In 2024, Deadline Hollywood conducted a six-month investigation and reported, "THC was a legitimate operation and Huang appeared to be the real deal. Until he was not. As quickly as THC blossomed into life, the company rotted from its sapling roots and Huang vanished from view... he left behind a litany of lawsuits; colleagues and investors owed tens of millions of dollars; a messy and unresolved dispute over the xXx franchise; mortgage defaults on a palatial Bel Air house; more than $160,000 in unpaid office rent; and scripts from writers, including John Wick scribe Derek Kolstad, with no clean chain of title."

==Project history==
The H Collective's first projects in 2017 were distributing and marketing in the Americas the films Hanson and the Beast, Wolf Warrior 2, and A Better Tomorrow 2018. THC also started in June 2017 backing six projects including The Parts You Lose (ultimately released in 2019) and a fourth installment of the XXX film series (not yet produced). In April 2018, THC acquired the rights to the XXX film series from Revolution Studios. In October 2020, Weying Galaxy filed a lawsuit against THC alleging fraudulent misrepresentation in the XXX deal, claiming it was misled into contributing over $6 million towards acquiring derivative rights. Weying sought punitive damages and control over a joint venture, following discoveries that contradicted initial claims about the acquisition of rights, leading to financial and operational setbacks.

In 2018, THC financed and produced the film Brightburn with Troll Court Entertainment, the company of James Gunn, one of the film's producers. With a release in 2019, Deadline Hollywood called Brightburn THC's "first global title".

The first film that was planned under THC's 2019 partnership with Rakuten is Beast, based on a Black List script by Aaron W. Sala, which was acquired in March 2018 by THC in a mid-six figure deal. Morena Baccarin was cast in the starring role, and Espen Sandberg was hired to direct the film. Pre-production was planned in New Zealand in late March 2020, but due to concerns of the COVID-19 pandemic there, the preparation was halted. There have been no subsequent updates or announcements regarding the film's resumption.

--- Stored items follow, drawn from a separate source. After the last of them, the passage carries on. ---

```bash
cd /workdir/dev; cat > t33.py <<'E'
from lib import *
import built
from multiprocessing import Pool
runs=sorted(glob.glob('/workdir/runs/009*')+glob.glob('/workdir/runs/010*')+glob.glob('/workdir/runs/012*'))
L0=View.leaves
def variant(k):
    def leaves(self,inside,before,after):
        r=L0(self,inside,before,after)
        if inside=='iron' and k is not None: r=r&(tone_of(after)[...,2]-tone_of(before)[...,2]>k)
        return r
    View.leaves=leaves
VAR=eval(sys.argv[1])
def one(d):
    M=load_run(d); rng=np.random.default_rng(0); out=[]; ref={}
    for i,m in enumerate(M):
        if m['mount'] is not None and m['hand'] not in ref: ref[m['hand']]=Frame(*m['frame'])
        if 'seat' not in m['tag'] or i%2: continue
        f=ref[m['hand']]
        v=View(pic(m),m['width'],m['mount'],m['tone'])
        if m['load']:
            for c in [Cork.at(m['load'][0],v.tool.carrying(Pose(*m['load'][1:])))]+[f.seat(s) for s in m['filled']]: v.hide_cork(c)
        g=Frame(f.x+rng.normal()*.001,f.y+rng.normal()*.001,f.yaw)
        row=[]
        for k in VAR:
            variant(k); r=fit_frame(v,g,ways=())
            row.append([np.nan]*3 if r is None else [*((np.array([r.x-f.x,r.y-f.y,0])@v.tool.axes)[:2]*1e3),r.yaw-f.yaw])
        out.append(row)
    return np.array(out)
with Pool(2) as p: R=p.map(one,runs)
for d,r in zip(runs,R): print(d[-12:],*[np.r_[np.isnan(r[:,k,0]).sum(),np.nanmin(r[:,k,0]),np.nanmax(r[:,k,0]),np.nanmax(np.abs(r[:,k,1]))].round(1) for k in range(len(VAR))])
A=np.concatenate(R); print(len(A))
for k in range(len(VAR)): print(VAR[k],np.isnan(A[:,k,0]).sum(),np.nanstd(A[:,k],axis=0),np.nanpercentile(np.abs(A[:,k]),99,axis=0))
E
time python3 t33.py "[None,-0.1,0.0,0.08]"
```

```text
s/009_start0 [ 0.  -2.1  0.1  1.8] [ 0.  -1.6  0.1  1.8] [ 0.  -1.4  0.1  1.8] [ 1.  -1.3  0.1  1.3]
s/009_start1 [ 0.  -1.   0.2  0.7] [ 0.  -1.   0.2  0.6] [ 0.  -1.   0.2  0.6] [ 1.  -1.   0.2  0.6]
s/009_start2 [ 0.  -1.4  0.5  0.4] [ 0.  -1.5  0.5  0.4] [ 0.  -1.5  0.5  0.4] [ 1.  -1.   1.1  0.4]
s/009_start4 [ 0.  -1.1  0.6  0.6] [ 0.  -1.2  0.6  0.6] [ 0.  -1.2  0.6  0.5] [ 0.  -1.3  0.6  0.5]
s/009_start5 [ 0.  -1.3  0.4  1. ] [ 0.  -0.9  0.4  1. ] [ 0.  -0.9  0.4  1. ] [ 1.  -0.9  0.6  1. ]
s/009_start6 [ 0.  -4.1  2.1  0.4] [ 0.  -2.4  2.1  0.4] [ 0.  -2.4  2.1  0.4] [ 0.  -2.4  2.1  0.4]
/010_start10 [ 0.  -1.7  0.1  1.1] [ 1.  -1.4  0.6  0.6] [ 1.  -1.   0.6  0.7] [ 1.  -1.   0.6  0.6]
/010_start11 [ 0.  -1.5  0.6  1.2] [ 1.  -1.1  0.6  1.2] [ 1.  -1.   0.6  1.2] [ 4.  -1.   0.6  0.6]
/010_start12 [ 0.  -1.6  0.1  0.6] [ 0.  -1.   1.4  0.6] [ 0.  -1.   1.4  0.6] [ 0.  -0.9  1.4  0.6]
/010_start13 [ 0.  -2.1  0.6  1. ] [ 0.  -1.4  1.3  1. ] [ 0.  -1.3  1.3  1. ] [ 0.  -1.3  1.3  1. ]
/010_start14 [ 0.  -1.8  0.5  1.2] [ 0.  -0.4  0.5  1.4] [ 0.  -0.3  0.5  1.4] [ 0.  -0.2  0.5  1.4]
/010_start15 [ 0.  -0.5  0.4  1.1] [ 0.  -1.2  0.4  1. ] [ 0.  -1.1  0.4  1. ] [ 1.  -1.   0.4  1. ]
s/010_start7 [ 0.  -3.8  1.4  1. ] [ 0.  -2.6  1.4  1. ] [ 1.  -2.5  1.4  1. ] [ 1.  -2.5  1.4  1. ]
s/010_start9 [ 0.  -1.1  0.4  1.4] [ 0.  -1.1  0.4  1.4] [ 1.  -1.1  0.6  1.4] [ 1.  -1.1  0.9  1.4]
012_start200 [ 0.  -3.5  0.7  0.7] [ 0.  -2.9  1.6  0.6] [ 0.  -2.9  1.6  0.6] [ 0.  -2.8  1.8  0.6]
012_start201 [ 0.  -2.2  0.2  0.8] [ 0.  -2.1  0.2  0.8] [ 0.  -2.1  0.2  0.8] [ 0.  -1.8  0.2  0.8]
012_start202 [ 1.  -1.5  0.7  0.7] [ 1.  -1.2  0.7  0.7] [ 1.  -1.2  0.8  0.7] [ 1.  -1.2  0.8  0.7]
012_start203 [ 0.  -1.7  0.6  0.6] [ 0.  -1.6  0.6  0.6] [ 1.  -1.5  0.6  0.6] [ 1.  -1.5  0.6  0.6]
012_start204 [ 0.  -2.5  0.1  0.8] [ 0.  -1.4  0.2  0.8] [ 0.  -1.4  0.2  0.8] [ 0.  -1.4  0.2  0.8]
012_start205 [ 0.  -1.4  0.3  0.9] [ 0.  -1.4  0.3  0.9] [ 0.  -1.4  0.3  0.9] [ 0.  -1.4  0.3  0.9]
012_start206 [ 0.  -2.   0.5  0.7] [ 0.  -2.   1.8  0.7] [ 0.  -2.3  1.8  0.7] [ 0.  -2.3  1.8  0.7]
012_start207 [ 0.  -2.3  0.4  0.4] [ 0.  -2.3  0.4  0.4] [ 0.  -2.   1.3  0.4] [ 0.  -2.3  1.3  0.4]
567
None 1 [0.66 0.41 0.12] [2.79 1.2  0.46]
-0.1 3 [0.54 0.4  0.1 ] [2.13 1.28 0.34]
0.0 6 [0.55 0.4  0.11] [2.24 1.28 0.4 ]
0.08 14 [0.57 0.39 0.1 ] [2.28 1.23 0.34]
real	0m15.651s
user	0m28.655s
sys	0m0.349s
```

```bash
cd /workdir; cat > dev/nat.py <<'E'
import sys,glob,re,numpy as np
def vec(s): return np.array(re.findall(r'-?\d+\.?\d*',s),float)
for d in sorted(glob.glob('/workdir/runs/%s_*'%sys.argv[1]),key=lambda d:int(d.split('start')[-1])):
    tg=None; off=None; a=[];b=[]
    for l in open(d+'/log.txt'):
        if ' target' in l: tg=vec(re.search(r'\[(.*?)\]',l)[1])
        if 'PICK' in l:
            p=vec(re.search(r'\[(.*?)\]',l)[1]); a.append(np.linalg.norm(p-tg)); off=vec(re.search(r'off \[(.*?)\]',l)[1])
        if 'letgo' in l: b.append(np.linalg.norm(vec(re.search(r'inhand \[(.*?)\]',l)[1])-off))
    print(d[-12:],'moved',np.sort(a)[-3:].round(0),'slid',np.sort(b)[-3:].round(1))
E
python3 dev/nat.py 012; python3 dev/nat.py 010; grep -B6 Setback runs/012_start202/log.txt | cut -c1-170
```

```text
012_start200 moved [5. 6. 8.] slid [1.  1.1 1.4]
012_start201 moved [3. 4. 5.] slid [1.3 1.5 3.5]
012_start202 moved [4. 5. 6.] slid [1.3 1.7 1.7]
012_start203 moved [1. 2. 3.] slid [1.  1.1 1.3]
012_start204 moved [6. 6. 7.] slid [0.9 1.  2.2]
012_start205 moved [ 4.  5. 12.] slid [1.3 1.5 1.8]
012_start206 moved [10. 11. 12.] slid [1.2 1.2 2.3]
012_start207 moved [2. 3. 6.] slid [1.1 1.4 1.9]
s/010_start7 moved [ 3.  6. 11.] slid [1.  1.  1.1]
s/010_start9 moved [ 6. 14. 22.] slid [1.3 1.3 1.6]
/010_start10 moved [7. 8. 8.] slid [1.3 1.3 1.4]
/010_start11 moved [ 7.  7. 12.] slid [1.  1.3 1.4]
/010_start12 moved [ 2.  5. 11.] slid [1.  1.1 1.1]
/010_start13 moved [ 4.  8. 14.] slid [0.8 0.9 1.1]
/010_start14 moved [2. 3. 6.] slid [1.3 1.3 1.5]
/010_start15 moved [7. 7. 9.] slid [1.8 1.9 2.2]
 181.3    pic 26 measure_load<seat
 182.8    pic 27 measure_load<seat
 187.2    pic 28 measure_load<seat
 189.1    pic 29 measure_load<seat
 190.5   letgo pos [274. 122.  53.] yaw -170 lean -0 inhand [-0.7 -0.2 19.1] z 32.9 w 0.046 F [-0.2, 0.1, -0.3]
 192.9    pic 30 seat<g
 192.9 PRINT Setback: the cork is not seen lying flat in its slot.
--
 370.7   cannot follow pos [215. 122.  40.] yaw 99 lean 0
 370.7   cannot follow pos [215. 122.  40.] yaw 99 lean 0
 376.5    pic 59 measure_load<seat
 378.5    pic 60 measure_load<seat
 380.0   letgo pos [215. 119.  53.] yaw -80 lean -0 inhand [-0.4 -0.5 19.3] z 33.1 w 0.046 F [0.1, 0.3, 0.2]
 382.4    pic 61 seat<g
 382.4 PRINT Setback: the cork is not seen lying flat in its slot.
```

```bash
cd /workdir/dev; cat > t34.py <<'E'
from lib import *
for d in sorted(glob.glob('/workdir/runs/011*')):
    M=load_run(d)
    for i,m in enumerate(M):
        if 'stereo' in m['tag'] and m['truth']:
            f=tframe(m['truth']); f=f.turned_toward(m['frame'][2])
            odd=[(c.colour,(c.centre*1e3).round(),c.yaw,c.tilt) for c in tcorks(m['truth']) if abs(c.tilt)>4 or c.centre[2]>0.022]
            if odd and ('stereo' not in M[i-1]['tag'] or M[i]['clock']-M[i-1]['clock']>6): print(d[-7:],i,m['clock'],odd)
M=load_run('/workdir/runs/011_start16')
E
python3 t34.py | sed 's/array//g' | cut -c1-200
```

THC said in September 2023 that it was developing a sequel to Brightburn. In the following April, a producer of the first film, James Gunn, said a sequel was unlikely due to issues with rights.

==Filmography==

Films with The H Collective's involvement
| Year | Film | Notes | Ref. |
|---|---|---|---|
| 2017 | Hanson and the Beast | North and South American distribution rights |  |
| 2017 | Wolf Warrior 2 | North and South American distribution rights |  |
| 2018 | A Better Tomorrow 2018 | North and South American distribution rights |  |
| 2019 | The Parts You Lose | Produced by The H Collective and Gran Via Productions, distributed by Samuel Goldwyn Films |  |
| 2019 | Brightburn | Produced by The H Collective, distributed by Screen Gems |  |
| 2021 | Wrong Turn | Produced by The H Collective and Constantin Film, distributed by Saban Films |  |

Projects in development by The H Collective include The Vineyard, Beast, The Remainders, and Shadow Song.